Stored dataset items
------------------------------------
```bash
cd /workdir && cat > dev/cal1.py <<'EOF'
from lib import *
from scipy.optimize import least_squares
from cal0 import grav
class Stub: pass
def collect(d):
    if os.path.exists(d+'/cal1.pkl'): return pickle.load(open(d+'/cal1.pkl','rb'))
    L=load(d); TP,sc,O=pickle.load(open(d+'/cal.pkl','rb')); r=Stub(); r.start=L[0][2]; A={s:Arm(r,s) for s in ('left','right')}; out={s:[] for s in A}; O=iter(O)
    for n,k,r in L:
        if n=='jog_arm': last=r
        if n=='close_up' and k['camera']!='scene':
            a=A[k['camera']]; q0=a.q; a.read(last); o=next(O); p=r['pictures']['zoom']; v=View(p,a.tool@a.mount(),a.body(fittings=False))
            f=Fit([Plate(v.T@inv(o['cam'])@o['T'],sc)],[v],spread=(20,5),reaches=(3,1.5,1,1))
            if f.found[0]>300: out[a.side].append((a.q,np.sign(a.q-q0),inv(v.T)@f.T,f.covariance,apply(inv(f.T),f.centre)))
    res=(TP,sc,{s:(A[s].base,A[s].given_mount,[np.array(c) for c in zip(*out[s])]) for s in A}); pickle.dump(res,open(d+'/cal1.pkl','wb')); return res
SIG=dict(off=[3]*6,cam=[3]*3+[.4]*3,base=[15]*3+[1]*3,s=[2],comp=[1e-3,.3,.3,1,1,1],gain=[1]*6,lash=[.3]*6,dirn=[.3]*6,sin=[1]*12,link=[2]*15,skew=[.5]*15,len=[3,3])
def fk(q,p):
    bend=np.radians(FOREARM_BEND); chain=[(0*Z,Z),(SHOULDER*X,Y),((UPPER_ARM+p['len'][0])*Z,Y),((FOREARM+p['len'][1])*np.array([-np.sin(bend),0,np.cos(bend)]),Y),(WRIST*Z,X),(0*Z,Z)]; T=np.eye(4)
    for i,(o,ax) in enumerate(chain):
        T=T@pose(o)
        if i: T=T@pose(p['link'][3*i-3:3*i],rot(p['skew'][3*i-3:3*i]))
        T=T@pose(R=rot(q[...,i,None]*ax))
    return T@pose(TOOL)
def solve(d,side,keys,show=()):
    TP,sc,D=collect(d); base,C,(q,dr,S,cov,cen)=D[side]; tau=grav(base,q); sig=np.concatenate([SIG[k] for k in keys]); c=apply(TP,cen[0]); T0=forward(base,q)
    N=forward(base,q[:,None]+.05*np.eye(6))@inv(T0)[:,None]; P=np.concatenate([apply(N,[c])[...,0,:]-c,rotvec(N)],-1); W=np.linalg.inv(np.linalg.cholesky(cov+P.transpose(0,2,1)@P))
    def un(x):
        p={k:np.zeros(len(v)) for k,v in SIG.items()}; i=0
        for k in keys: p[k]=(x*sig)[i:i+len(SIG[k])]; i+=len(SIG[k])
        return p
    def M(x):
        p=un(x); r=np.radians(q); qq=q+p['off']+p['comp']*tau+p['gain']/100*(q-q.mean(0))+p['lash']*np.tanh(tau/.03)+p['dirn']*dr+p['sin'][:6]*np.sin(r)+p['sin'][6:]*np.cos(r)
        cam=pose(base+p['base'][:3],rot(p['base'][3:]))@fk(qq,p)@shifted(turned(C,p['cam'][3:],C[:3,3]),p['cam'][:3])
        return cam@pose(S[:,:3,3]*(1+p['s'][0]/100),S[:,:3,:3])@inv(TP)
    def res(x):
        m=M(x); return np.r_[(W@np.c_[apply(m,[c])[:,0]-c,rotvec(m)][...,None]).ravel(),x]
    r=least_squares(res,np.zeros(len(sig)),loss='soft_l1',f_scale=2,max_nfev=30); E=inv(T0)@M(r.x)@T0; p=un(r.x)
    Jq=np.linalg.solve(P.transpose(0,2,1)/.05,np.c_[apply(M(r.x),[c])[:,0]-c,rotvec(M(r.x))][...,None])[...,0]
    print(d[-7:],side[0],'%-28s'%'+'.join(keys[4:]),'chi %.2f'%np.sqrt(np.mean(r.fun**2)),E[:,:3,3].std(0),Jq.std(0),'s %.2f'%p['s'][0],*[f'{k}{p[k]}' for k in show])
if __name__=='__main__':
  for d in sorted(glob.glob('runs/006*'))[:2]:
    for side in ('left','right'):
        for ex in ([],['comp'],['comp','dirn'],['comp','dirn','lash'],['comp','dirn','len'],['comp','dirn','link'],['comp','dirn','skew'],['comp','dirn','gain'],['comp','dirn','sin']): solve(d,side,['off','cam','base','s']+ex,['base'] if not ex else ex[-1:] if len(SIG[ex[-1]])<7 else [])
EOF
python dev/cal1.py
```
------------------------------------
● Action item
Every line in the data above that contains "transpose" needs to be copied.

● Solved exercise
    N=forward(base,q[:,None]+.05*np.eye(6))@inv(T0)[:,None]; P=np.concatenate([apply(N,[c])[...,0,:]-c,rotvec(N)],-1); W=np.linalg.inv(np.linalg.cholesky(cov+P.transpose(0,2,1)@P))
    Jq=np.linalg.solve(P.transpose(0,2,1)/.05,np.c_[apply(M(r.x),[c])[:,0]-c,rotvec(M(r.x))][...,None])[...,0]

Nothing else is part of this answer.